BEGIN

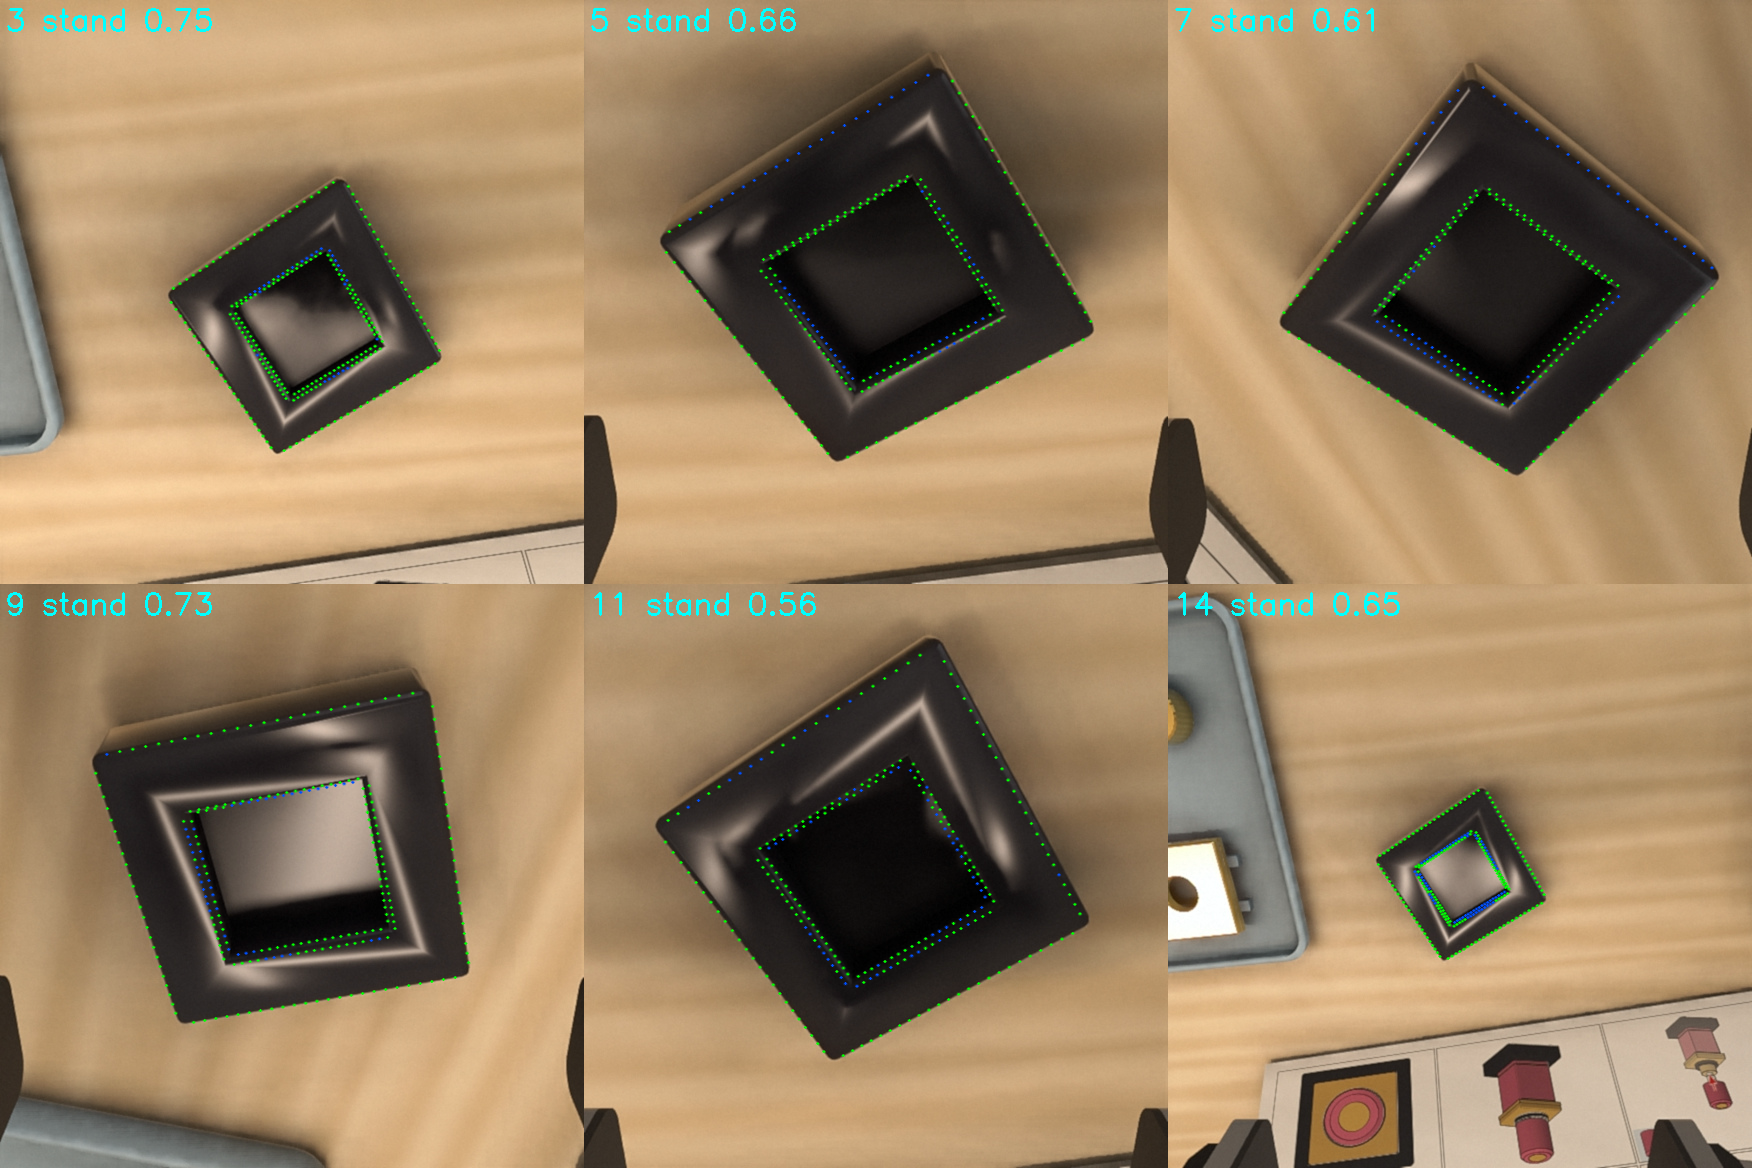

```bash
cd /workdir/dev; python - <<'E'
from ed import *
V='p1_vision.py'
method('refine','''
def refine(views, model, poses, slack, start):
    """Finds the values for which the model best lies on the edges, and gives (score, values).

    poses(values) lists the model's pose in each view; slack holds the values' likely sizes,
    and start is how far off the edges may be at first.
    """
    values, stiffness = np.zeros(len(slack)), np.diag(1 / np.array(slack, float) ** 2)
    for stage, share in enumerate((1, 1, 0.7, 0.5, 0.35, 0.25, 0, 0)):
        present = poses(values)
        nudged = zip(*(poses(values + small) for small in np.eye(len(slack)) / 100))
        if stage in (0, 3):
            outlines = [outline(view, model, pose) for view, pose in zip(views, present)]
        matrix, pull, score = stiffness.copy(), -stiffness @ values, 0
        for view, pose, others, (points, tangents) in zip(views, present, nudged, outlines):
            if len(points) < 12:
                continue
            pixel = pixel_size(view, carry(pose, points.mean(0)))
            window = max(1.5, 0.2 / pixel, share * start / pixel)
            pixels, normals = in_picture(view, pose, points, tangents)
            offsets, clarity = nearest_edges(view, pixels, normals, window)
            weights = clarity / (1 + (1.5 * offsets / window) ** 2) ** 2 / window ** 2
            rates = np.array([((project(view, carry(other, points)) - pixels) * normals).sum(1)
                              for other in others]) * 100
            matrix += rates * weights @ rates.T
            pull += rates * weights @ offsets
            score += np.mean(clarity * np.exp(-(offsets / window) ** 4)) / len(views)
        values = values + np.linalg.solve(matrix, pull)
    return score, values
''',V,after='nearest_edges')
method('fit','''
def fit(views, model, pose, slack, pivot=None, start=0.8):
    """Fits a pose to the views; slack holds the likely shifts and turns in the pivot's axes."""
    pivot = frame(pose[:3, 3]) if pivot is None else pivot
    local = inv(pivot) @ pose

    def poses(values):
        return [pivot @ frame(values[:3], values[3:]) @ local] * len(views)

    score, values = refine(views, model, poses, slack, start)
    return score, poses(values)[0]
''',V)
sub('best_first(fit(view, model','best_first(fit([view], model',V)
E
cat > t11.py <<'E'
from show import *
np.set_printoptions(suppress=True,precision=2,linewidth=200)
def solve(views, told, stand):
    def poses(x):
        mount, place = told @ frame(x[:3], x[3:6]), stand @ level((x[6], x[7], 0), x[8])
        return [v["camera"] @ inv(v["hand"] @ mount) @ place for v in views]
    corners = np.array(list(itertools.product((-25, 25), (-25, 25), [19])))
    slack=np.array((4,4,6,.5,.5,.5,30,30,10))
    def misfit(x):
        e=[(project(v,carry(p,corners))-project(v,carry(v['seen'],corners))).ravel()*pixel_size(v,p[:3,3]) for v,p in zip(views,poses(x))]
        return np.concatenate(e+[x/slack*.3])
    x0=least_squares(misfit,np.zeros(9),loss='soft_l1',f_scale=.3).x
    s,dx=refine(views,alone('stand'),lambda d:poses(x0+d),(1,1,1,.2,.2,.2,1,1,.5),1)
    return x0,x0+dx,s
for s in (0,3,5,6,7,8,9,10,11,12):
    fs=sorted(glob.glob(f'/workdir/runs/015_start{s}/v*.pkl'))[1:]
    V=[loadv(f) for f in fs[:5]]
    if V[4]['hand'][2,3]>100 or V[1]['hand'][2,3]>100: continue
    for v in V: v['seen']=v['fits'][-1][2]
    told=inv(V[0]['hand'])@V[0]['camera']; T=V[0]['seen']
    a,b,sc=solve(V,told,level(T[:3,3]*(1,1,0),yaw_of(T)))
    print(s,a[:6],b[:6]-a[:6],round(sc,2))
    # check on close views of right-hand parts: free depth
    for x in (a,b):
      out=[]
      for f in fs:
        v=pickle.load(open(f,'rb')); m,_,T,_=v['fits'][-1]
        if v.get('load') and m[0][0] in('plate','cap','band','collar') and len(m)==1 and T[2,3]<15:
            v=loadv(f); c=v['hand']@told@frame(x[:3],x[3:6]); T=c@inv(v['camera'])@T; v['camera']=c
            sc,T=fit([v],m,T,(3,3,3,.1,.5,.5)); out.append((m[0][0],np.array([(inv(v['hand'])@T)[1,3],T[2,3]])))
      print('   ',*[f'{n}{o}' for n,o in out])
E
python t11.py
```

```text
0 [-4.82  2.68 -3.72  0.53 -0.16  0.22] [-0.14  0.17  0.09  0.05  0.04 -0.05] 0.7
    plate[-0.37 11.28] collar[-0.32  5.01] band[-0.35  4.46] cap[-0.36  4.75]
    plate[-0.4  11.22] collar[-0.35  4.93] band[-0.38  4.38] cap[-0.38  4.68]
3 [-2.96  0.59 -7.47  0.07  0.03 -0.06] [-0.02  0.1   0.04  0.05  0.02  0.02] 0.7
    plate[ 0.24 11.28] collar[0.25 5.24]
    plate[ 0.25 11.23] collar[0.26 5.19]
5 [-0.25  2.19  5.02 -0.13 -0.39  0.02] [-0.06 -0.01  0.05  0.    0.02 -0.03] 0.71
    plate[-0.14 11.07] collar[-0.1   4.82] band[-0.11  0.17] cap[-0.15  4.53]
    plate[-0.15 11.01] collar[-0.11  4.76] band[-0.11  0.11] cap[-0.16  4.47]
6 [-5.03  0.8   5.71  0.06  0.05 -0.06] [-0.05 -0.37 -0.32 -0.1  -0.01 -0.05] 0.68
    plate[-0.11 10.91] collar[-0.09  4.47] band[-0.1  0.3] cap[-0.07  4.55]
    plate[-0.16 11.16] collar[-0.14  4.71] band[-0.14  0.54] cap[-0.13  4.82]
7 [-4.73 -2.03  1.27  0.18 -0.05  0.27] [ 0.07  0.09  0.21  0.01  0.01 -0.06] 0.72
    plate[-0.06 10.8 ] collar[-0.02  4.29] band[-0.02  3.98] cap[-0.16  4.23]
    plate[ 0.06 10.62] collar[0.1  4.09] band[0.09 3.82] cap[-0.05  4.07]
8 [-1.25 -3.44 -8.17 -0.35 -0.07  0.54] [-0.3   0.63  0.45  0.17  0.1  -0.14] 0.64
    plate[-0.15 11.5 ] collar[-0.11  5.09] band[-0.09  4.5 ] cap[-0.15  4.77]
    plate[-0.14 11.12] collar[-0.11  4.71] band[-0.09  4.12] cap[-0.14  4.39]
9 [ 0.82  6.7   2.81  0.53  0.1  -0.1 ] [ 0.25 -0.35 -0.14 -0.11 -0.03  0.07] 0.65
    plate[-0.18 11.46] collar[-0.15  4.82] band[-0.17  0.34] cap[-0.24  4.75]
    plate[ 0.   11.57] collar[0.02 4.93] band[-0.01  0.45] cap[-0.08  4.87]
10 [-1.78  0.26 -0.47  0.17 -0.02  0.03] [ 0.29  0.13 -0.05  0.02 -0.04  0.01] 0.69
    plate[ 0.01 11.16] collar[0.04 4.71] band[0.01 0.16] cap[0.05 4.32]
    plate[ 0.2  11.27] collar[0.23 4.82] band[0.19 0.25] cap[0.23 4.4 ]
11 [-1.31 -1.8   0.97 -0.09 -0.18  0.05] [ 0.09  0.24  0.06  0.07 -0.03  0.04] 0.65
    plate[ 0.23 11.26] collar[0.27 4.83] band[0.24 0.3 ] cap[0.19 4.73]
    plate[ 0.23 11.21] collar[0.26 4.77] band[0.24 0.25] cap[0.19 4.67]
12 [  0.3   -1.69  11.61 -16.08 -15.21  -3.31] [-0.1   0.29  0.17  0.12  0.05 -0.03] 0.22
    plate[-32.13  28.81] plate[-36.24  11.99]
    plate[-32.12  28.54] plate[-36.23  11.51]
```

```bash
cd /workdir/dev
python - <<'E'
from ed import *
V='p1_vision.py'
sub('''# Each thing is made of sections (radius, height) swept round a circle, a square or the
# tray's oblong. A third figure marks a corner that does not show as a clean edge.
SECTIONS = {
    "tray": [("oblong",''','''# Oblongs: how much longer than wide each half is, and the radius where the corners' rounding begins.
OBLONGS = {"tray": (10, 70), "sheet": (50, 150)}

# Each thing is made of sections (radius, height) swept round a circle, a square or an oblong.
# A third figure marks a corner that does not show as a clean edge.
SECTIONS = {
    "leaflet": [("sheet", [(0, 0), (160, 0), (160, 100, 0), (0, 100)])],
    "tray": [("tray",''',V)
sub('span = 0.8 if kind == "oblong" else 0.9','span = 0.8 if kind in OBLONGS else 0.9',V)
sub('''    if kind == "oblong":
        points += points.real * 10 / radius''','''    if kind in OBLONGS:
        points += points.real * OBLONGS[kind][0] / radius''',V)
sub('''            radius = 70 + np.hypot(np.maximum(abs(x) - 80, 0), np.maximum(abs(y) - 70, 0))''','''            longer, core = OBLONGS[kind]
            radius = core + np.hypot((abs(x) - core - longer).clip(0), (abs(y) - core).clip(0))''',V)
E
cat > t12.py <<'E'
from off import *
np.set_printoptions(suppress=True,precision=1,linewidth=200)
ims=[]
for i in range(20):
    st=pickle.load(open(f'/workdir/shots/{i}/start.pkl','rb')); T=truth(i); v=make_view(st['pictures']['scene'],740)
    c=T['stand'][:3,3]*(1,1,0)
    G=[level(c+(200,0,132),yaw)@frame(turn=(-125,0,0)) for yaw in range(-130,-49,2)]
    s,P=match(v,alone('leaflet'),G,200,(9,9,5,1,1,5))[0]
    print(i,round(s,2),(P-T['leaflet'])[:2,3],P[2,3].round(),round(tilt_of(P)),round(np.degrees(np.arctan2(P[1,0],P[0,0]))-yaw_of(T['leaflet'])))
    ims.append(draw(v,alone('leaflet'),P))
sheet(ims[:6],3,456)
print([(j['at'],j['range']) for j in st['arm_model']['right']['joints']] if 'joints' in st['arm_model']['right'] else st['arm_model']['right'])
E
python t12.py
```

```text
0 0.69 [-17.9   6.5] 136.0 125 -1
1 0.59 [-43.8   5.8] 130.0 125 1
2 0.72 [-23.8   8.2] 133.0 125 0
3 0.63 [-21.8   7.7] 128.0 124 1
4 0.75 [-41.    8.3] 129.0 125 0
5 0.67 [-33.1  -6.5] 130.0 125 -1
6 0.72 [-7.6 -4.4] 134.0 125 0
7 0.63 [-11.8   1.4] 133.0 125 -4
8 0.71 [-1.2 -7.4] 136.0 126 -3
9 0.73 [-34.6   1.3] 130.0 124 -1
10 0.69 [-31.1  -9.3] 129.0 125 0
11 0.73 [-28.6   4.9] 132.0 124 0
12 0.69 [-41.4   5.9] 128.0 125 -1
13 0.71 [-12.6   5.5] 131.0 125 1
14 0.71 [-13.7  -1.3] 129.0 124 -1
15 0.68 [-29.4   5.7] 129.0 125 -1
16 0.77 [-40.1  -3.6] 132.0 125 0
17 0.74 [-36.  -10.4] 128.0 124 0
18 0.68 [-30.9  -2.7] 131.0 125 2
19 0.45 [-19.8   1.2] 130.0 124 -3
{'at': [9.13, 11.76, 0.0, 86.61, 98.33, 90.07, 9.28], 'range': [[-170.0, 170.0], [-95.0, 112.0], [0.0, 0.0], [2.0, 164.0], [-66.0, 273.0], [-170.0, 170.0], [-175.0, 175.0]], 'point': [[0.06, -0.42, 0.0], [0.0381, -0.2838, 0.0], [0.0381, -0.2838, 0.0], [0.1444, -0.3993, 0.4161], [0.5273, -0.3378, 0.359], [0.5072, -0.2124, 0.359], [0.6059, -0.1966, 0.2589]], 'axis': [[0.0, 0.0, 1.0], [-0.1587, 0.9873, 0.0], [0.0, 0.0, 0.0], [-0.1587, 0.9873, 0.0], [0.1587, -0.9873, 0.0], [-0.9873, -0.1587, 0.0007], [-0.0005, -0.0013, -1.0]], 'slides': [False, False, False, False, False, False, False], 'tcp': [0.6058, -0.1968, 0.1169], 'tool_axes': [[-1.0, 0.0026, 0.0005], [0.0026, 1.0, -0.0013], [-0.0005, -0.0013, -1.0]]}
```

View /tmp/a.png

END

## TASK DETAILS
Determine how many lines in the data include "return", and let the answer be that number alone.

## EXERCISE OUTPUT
6